После раскола пути Церквей окончательно разошлись. В греко-православии theologia осталась именно тем, что предполагает буквальное значение понятия «богословие», и ограничилась созерцанием Бога в мистических по сути своей доктринах Троицы и Вочеловечения. «Теологию благодати» или «теологию святого семейства» восточные христиане воспринимали как противоречие уже на понятийном уровне; их вообще мало занимали богословские споры и точные определения второстепенных деталей. На Западе, однако, все больше интересовались именно этими проблемами и стремились составить обязательное для всех «правильное» мнение.
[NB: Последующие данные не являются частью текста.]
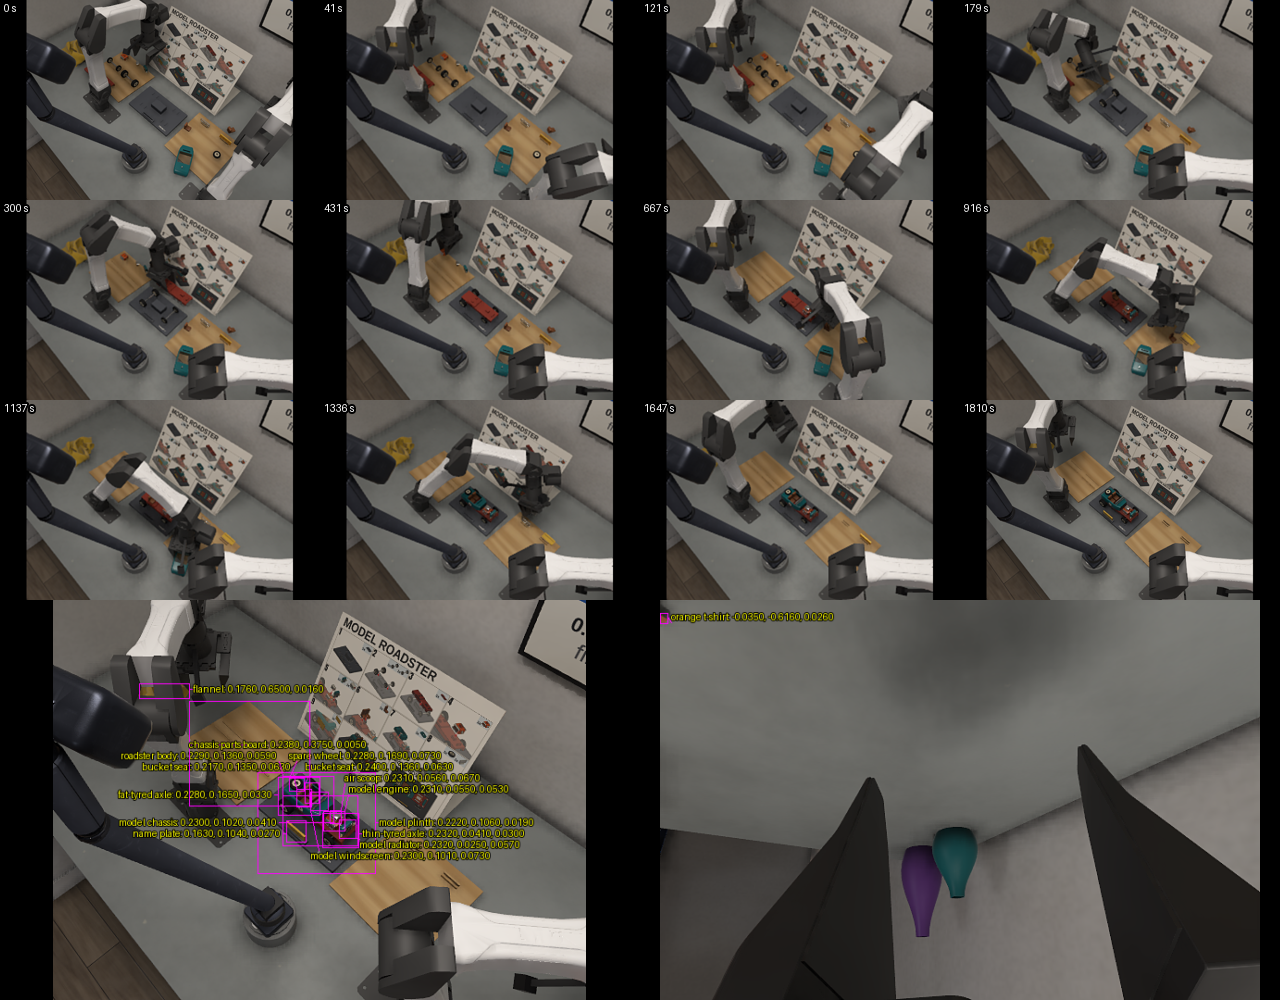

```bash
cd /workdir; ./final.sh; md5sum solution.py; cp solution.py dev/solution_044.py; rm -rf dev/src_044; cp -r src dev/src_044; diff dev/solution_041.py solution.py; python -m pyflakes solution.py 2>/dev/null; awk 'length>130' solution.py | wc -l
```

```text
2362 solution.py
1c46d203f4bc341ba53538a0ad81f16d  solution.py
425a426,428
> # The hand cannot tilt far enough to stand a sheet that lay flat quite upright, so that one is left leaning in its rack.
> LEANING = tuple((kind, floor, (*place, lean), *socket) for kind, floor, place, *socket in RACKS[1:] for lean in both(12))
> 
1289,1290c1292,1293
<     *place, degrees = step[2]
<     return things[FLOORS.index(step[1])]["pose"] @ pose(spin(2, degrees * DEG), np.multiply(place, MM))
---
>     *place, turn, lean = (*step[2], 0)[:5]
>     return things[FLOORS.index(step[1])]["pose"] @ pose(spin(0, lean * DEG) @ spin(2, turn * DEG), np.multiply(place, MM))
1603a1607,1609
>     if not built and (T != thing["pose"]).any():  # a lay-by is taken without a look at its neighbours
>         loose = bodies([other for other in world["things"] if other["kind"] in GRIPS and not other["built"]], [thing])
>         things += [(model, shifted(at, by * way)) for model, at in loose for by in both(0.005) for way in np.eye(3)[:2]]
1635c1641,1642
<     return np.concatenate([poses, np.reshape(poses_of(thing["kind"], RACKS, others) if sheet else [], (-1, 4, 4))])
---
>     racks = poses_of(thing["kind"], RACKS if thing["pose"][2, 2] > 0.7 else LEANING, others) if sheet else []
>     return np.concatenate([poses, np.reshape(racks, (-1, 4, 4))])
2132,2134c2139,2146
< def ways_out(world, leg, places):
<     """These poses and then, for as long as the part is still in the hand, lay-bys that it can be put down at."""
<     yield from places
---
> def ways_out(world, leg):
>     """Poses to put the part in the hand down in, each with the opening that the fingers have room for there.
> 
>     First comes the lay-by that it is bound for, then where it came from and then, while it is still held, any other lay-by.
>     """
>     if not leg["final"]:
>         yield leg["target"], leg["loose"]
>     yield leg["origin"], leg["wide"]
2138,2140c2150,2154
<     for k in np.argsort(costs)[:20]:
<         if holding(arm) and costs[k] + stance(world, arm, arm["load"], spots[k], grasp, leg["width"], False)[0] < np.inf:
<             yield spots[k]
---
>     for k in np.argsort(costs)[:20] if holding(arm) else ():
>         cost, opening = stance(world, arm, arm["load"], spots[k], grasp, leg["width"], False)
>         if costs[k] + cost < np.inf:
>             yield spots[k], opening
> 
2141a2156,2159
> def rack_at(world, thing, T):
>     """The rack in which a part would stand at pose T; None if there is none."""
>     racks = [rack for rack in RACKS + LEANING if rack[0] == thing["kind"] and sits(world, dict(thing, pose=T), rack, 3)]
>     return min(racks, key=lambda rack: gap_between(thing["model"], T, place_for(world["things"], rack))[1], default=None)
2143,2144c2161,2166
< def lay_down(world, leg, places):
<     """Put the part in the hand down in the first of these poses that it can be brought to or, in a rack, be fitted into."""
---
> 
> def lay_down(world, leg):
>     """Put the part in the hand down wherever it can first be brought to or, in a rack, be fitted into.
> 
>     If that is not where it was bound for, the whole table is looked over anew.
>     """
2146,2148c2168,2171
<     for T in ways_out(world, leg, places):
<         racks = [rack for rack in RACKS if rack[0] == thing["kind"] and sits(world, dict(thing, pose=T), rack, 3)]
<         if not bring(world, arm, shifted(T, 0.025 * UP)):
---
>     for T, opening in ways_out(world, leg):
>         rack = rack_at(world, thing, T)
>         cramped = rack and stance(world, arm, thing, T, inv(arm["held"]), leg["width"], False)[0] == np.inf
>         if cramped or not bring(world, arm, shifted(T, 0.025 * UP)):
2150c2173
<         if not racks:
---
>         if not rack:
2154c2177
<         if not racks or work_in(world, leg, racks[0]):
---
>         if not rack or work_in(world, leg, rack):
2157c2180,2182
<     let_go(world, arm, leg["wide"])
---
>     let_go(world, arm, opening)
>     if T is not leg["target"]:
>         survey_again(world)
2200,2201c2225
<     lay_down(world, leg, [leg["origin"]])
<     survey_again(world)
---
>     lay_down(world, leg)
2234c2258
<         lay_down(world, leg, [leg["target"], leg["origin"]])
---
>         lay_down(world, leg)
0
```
Эпоха Реформации, в частности, расколола западный христианский мир на новые противоборствующие лагеря: католики и протестанты никак не могли добиться согласия в толкованиях того, как именно происходит спасение и что, собственно, представляет собой евхаристия. Западные христиане то и дело предлагали восточным высказать свое мнение по этим спорным вопросам, но греки обычно отмалчивались, а если и откликались, то их ответы нередко казались Западу нелепыми. Восточные христиане издавна не доверяли рационализму, считая его совершенно неподходящим средством для рассуждений о Боге, который ускользает от любых концепций и логических выводов. В ученых изысканиях метафизика была еще приемлема, но греки все чаще видели в ней угрозу для веры. Метафизика привлекала суетную, говорливую сторону ума, тогда как теория представляла собой не рассудочные мнения, а истинное безмолвие перед лицом Бога, открывающегося только в религиозных и мистических переживаниях. В 1082 году философа и гуманиста Иоанна Итала судили за ересь, обвинив в чрезмерной склонности к философии, которую выдавали его неоплатонические представления о сотворении мира. Этот знаменательный разрыв с философией произошел незадолго до того, как ал-Газали перенес в Багдаде душевный срыв, отрекся от калама и стал суфием.